In the third and final instalment of the MMA Diaries from Moscow, Karim Zidan tours the Red Square before preparing for his debut as a knight-fighting commentator.

Karim Zidan

Day 3 - Entry 1: War paintings and Vivaldi

A plan was devised prior to my arrival in Moscow: M-1 Global's head of digital services, Adel Faiz, judge Youri Lamoureux, and myself would set out on a trek to the downtown core, where we would tour the Red Square and the surrounding area. Following my previous excursions in St. Petersburg, which involved spending a winter night lost in the city with only a Russian language map to guide me, I was relieved Adel was willing to accompany me.  Adel was also a practiced historian, which made his presence almost instrumental to our full enjoyments of what was to come. On my last trip to Russia, Adel and I focused a lot of our historical conversations on the North Caucasus region.

This time, the great city of Moscow and its millennium of history would take center stage.


I arrived at the hotel lobby at 9:30 am, half an hour before our planned departure time. Interested in a quick breakfast before hours of walking, I set off for the buffet, where I found Adel seated across from my soon-to-be commentary partner, UFC veteran Ian Freeman.

A well-built man with a shaved head and a smiley face, Ian oozed comedic charisma as only an Englishman could, and it took less than a few seconds for me to feel comfortable around him. Despite his formidable appearance, it was not difficult to take a liking to Ian. The Russians clearly enjoyed his company.

Two sausages and a glass of apple juice later, I was ready to go. We were to be accompanied by another one of the M-1 staple, photographer Evgeny Yashin, who wanted to document our entire experience (the result of which you can view below). He was also the one most familiar with the city and the subway route that we needed to head down.

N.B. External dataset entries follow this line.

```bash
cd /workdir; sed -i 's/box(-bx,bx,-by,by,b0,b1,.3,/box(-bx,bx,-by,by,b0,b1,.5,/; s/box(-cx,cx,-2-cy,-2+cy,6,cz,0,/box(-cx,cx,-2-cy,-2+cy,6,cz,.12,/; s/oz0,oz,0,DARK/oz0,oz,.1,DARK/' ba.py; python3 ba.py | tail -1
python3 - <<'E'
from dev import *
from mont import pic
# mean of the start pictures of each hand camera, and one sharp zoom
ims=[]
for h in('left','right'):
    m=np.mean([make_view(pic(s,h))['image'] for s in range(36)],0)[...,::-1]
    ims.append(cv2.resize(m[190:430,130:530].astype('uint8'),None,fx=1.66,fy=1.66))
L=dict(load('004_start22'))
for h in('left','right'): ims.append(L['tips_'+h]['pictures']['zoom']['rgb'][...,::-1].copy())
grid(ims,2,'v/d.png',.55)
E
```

With our fellowship now complete, we headed towards the metro. Menacing clouds had gathered outside and I was not eager to walk down windy paths. Luckily for us, there was an indoor path to the station, a similarity Russia shares with Canada, another cold nation.

We arrived at the station, where we were handed out metro cards -- valid for two trips -- and proceeded down the underground passage towards the train. The station where we boarded looked quite unremarkable, but the train we stepped on was anything but.

We boarded a reasonably small train and were greeted immediately by a row of paintings, each positioned at equidistant lengths and illuminated with separate lighting. The impressive sight of the display alone demanded one's respect -- no one attempted to touch the inspired work.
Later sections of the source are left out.